Directed By: Stan Winston
“God is the only thing that can stop what’s out there, Kim.”
So we’re done with found-footage (For now at least, I can’t speak as to when it’ll show up again) and moving on to affairs of a different kind. This time is Lance Henriksen in a rare hero role with the somewhat ludicrously titled Pumpkinhead. Trust me, it’s better than the title lets on (And isn’t as goofy as it lets on either) and boasts one of the more intriguing premises I can remember.
After his son is killed by some out-of-towners in a motorbike accident, Henriksen visits a local voodoo lady and summons the aforementioned one with the head of a pumpkin to get his revenge. So it’s essentially a slasher film with some believable motivation and some kids who don’t actually deserve to get killed.
The film was directed by visually effects guru Stan Winston, who here is making his Directorial debut. Sadly it shows on occasion, with Winston making the occasional mistakes like a prologue that reveals the monster far too soon. It’s also incredibly short, running just over 80 minutes. Once the killing starts there’s barely enough time before it’s over. It does however pack some good ideas into that runtime and the creature itself looks fantastic, with the practical effects work looking better than arguably any CG would’ve.
It’s a movie that falls right into the ‘revenge is bad’ category, with Henriksen realising right away that he’s made a terrible mistake. He gets a psychic connection with the monster and sees what it sees, so after the first killing he tries to stop everything. Yes his son died, but killing a bunch of distraught teens(ish) won’t help matters. Nailing the point home even further is during the last 20 minutes where the face of the monster, previously a featureless blob, comes to resemble that of Henriksen.
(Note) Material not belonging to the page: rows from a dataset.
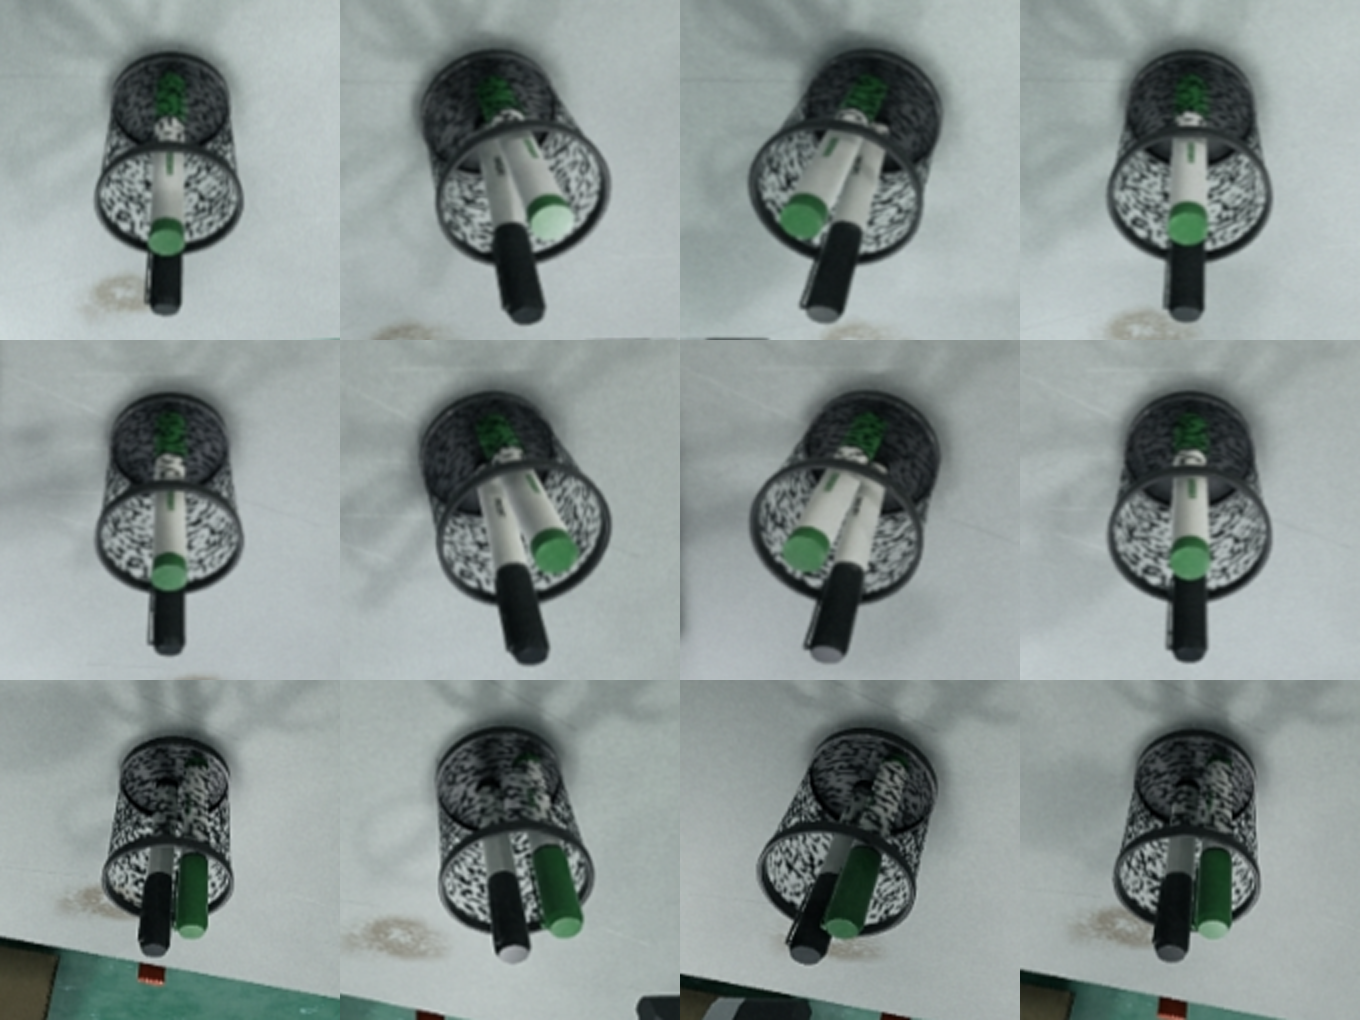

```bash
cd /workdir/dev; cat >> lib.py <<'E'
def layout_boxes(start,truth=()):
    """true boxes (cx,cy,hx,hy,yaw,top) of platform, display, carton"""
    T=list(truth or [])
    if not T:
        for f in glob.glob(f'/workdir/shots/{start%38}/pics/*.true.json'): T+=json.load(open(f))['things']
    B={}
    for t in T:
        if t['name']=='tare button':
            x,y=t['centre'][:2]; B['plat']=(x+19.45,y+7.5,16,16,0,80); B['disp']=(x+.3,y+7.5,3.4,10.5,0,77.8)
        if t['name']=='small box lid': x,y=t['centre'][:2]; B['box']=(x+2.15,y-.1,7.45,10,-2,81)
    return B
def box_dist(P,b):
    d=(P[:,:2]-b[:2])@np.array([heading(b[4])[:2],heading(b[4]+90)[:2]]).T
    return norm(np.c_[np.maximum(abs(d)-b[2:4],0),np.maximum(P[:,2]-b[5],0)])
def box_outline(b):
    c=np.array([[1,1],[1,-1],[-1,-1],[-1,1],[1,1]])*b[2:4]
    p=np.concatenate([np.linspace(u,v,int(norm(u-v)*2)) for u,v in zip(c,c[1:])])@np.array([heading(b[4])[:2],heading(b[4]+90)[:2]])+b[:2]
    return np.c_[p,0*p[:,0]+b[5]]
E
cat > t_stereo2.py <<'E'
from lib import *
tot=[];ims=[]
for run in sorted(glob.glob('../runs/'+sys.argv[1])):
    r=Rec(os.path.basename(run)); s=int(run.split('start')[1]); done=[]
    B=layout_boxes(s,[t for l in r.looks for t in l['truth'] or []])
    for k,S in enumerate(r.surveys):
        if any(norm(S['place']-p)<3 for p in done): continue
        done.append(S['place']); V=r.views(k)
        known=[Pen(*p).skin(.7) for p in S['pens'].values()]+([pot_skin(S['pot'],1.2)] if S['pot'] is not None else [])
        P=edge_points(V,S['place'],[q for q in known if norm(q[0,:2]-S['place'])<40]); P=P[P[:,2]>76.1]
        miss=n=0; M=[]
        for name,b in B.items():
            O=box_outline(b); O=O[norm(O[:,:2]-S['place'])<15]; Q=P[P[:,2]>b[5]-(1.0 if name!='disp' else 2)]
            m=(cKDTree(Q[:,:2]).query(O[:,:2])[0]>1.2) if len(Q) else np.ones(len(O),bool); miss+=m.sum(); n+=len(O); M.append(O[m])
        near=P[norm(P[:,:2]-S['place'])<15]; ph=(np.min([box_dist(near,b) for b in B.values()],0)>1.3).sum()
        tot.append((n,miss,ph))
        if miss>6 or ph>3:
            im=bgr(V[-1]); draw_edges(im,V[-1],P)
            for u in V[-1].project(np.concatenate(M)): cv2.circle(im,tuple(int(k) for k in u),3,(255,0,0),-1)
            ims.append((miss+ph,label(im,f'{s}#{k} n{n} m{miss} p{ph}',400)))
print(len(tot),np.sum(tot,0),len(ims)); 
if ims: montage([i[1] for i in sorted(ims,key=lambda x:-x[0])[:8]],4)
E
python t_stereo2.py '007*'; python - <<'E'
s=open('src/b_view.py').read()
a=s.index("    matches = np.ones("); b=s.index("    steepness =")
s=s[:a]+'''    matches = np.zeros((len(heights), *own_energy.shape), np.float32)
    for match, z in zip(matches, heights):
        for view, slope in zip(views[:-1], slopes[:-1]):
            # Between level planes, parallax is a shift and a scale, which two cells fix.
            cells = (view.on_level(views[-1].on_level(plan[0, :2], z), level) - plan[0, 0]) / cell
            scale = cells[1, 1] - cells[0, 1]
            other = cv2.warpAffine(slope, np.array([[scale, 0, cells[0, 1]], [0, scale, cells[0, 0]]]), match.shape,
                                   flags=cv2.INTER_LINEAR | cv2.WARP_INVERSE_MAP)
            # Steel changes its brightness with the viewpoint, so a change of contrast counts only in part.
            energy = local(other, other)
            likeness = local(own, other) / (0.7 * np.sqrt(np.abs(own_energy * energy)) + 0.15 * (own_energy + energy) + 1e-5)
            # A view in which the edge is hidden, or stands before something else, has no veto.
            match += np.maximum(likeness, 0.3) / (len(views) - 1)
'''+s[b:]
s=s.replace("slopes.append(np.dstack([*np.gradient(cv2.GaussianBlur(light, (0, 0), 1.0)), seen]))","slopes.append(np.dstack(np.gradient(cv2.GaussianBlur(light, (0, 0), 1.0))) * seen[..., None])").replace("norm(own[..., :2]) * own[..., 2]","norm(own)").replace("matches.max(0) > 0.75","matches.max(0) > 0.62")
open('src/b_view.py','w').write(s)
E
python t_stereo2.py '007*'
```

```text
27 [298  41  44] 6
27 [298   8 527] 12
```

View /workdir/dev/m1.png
Speaking of Henriksen, he’s great in the role. Forever under-used in Hollywood, he’s believable both in his grief as a recently bereaved father and also as someone who’s come to regret what he’s done. Often cast as the villain – just the year before he was in the best Vampire movie ever made, Near Dark – he brings something believable to the role that a lesser actor probably couldn’t have, particularly as his arc is so truncated it’s not really that believable at all. He doesn’t come to regret his decision over any real amount of time, instead it’s so short that it’s like he instantly regrets having that last bit of pizza. Again that’s not his fault though and he does much better than with what he’s been given.
Sadly the teens don’t get the same treatment or any treatment at all for that matter, which is strange since we get to spend a lot of time with them. Instead they’re all instantly forgettable, and die in similar ways (Pumpkinhead just loves throwing people around). Even the asshole of the group, the one who actually kills Henriksen’s kid, and then forces the others to hole up in a cabin, gets mostly nothing to do. He doesn’t even get the most memorable death (Though it is close) which is an odd choice for the film to make since it clearly sets him up as the main antagonist. Well, kind of.
Despite the faults it’s still a fun entry into the most prolific of horror decades, OK I don’t even know if that’s true – but it sounded right. You could essentially call it a slasher film, but it’s more akin to a Southern Gothic fairytale, something in which bad things happen and a lesson is to be learned at the end. It just happens to be one with a ludicrous title.